You would think that
the glaring conflicts in logic that Dad had been tirelessly pointing out, to
anyone who would listen, would capture the attention of someone in some office,
but no.
To a bureaucracy which
customarily deals with people trying to convince them they are entitled to
collect disability checks, a case like Dad’s was probably puzzling at the
least. He was trying his damndest to prove he was not disabled. The irony was not lost on Dad, who tried to use this
fact to his advantage, to appeal to some thinking person, sitting behind some
desk somewhere, with a shred of humanity.
It was John McNulty
against the Post Office, and the Post Office won every time.
I have often wondered
how Dad endured this frustrating, antagonistic, disappointing battle. He received little comfort or compassion from
anyone, and hardly ever did he receive any hopeful news. He struggled to make
ends meet, without his regular paycheck.
I have concluded that
it was the struggle itself which kept him going. To have “rolled over “ would
have destroyed him, mentally and emotionally. Writing all those letters was an
action he could take. His fight was for more than principle or livelihood, it
was also for his dignity.
He was good at it,
too. His wit and humor must have energized him throughout his long battle. He
wanted and needed to outsmart the bastards.
It was not until
recently that I understood an underlying motivation that may have fueled Dad in
this particular struggle- he always
wanted to be a lawyer. I never knew this until he told me, in 1967, when I had
just graduated high school and was headed to college. I was the first in our
family who had been able to pursue education beyond high school. Dad wanted to
honor my ambition by taking me to a nice restaurant where he had earned some
credit by repairing their refrigeration equipment in the kitchen. This alone
would be a rare treat for me. I was 17, and I couldn’t remember more than a few
times in my life when we had gone out to eat dinner in a sit-down restaurant. He
proudly introduced me to the owner and to the cooks and waiters.
At some point during
our meal, he made a point of telling me he was proud of me, which in itself
stunned me. Then, he looked at me and simply said “If I could have gone to college, I’d be a
damn lawyer today.” I could not have been more surprised if he had told me he’d
always dreamed of being a lounge singer. Dad- a lawyer? Dad- who had always disparaged men who wore
suits to work, men with briefcases, especially and specifically lawyers! Now I
know why.
After more than four
years of an excruciatingly frustrating bureaucratic struggle, I must assume
that Dad reached the point where he experienced a sort of epiphany. He did not put his thoughts on paper, that I
know of, but somehow, one day, he awoke to a new realization: fighting
bureaucracy on their terms, writing letters, using the traditional tools of repeated explanation
and evidence and reason and logic- was not going to work.

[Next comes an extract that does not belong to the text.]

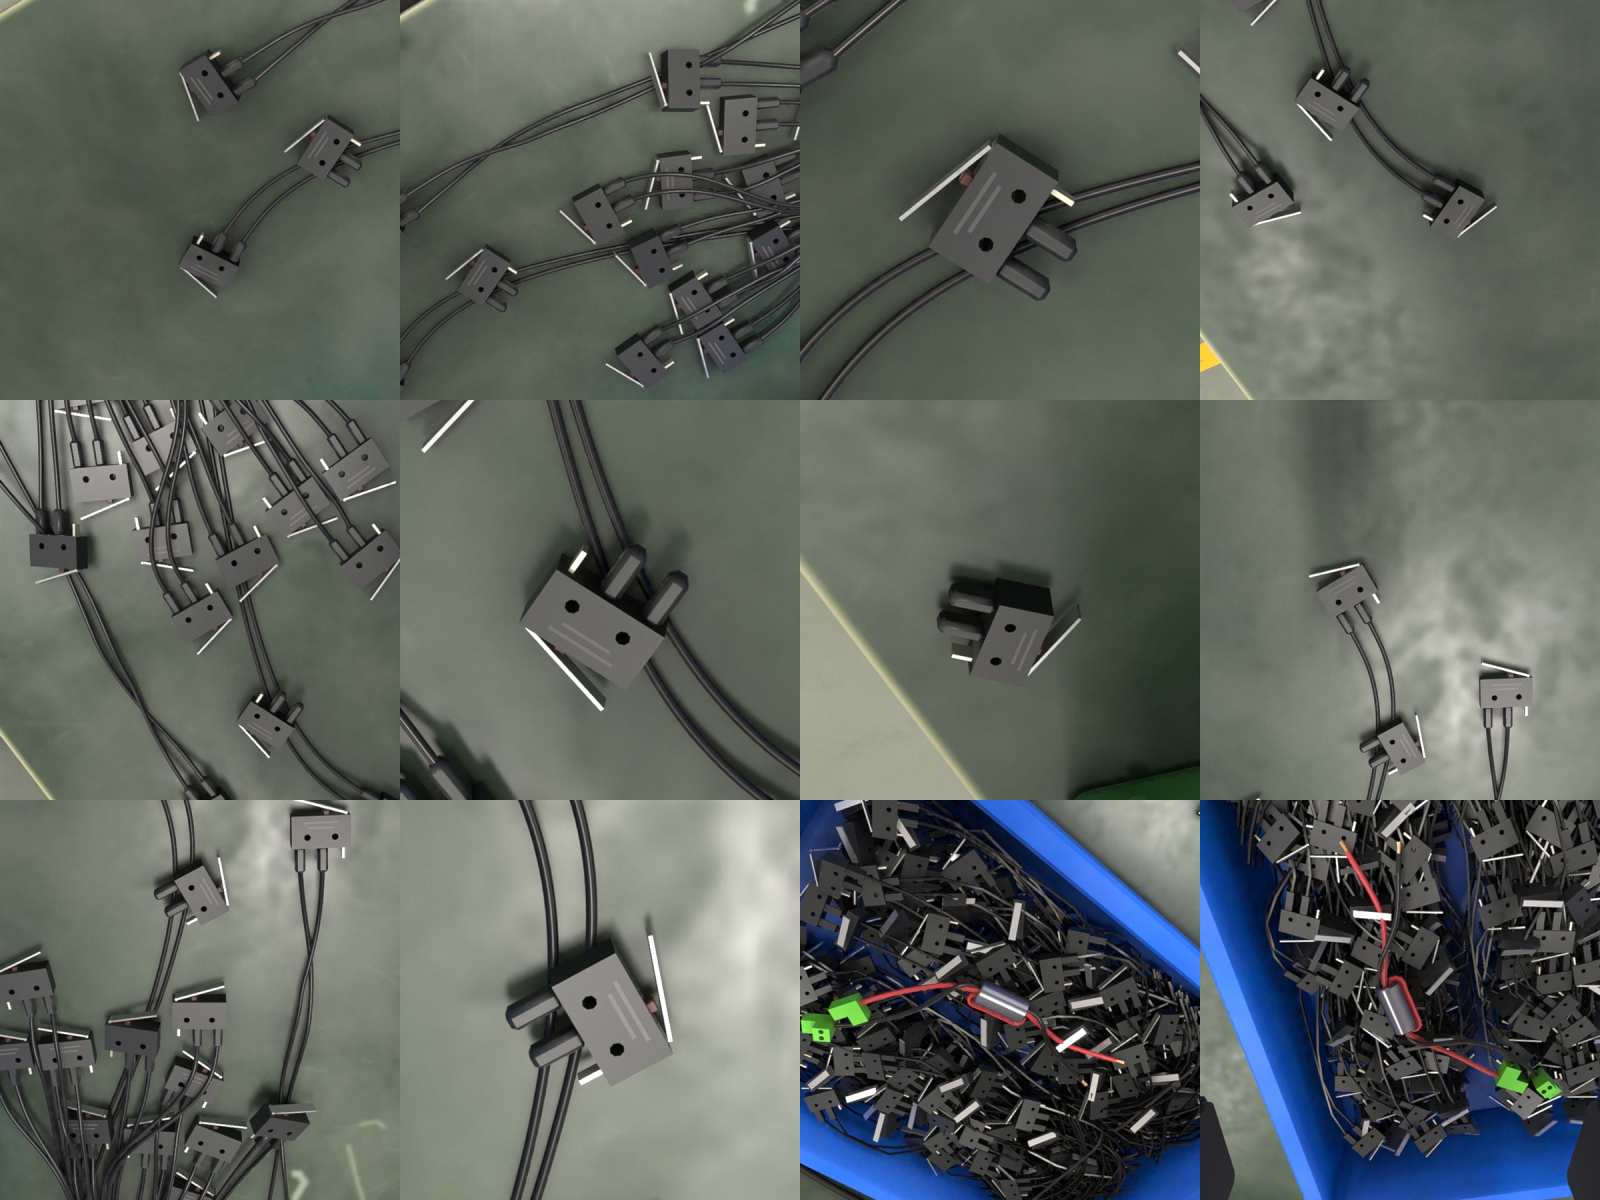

He needed to get their
attention in a completely different way. He needed someone in Washington to
hear his story directly from him.
Maybe he would just have
to go there in person. And what better way to make the trip than by walking the
entire way?
So, in the spring of
1982, he started planning for a hard journey, one that would show everyone, in
an undeniable way, what John McNulty was capable of- walking more than 1,000
miles, from South Florida all the way to Washington, D.C.